6.24.2009

The Feeling of the Place


After being in Red Cloud (Willa Cather's hometown) while on BRAN, I decided I needed to re-read My Ántonia.*


In just the introduction, I'm compelled to stop reading in order to transpose a few choice sentences.


As Cather & Jim are on the train, as adults, returning to "Black Hawk":
We were talking about what it is like to spend one's childhood in little towns like these, buried in wheat and corn, under stimulation extremes of climate: burning summers when the world lies green and billowy beneath a brilliant sky, when one is fairly stifled in vegetation, in the color and smell of strong weeds and heavy harvests; blustery winters with little snow, when the whole country is stripped bare and gray as sheet-iron. We agreed that no one who had not grown up in a little prairie town could know anything about it.

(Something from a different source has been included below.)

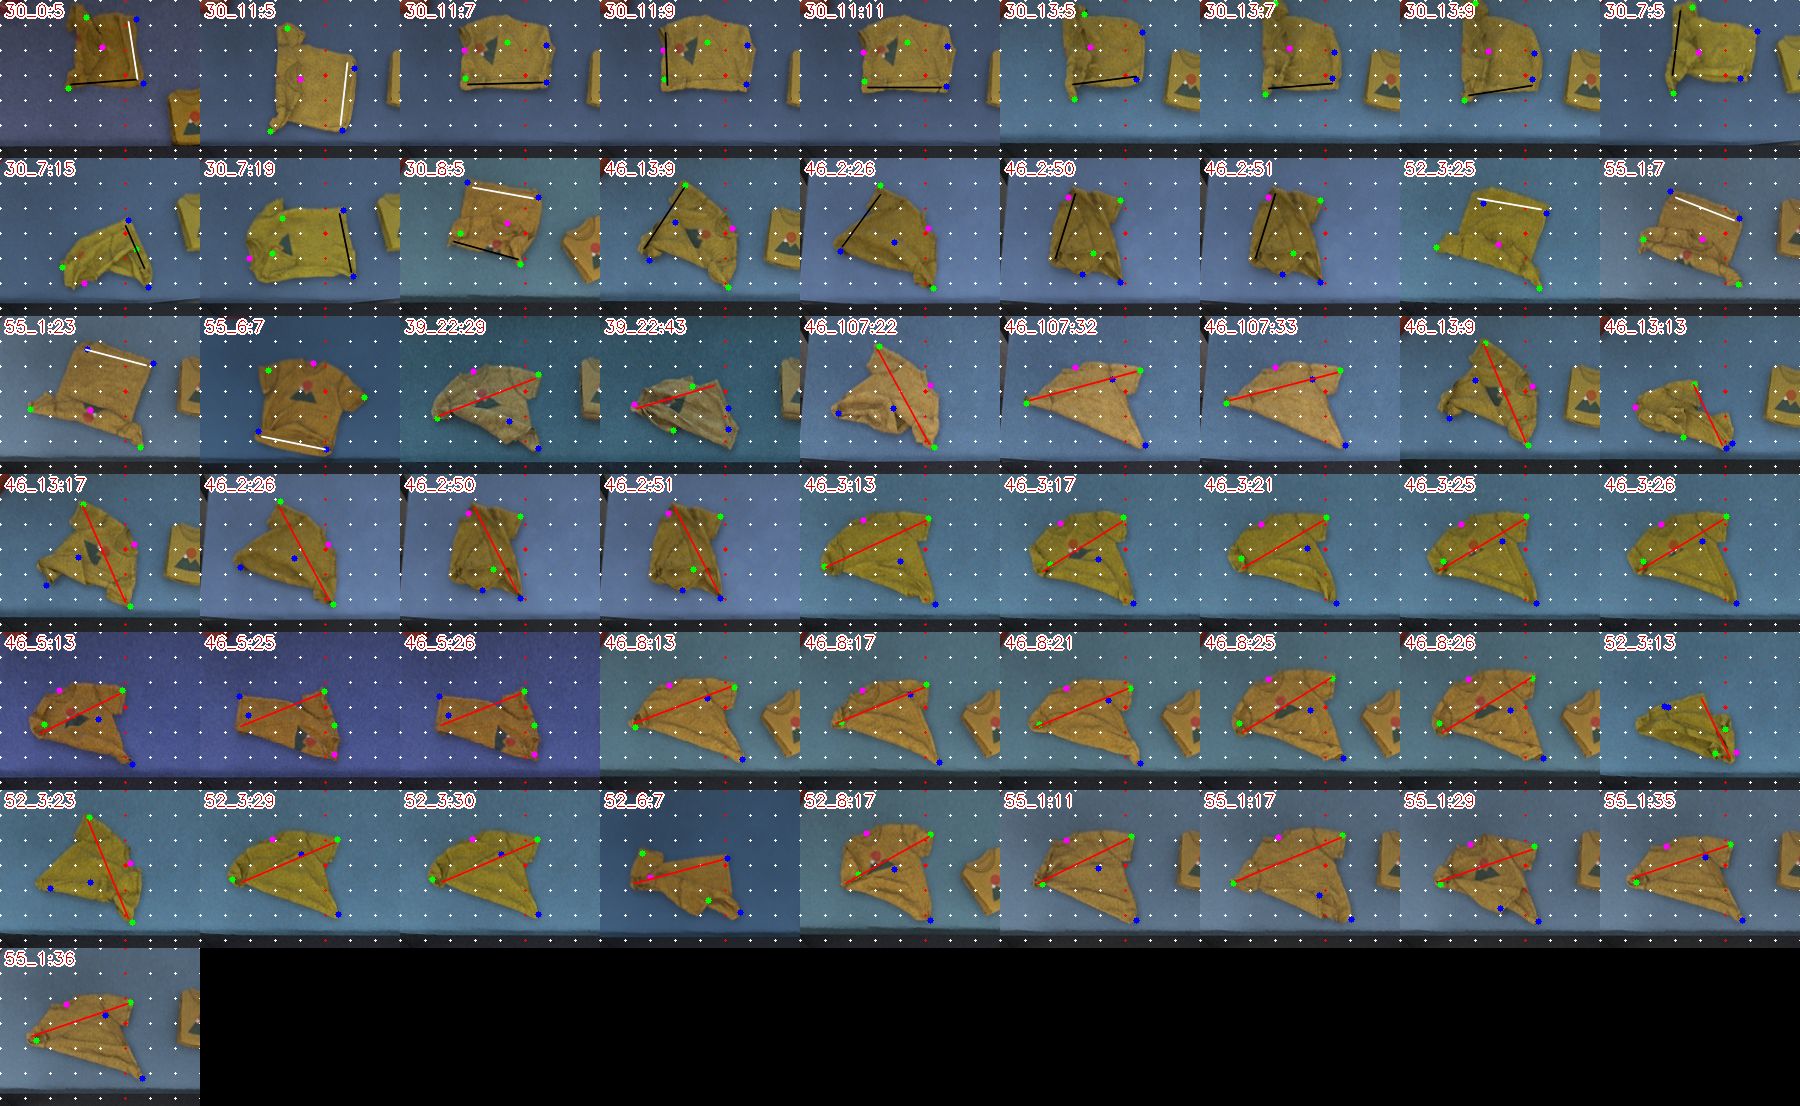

Jim, the novel's narrator, describes his arrival in Nebraska:

There was nothing but land: not a country at all, but the material out of which countries are made. No, there was nothing but land -- slightly undulating, I knew, because often our wheels ground against the brake as we went down into a hollow and lurched up again on the other side. I had the feeling that the world was left behind, that we had got over the edge of it, and were outside man's jurisdiction. I had never before looked up at the sky when there was not a familiar mountain ridge against it. But this was the complete dome of heaven, all there was of it.
...
If we never arrived anywhere, it did not matter. Between that earth and that sky, I felt erased, blotted out.


It's a good thing I'm re-reading this. I didn't appreciate it as much before as I do now. That ground definitely undulated; twas evident on a bicycle. There were some tough climbs going into Red Cloud, with a relentless headwind to boot.


A house from one of the families in My Ántonia.

*Oh, go get the paper-printed version. That way, you can take it with you.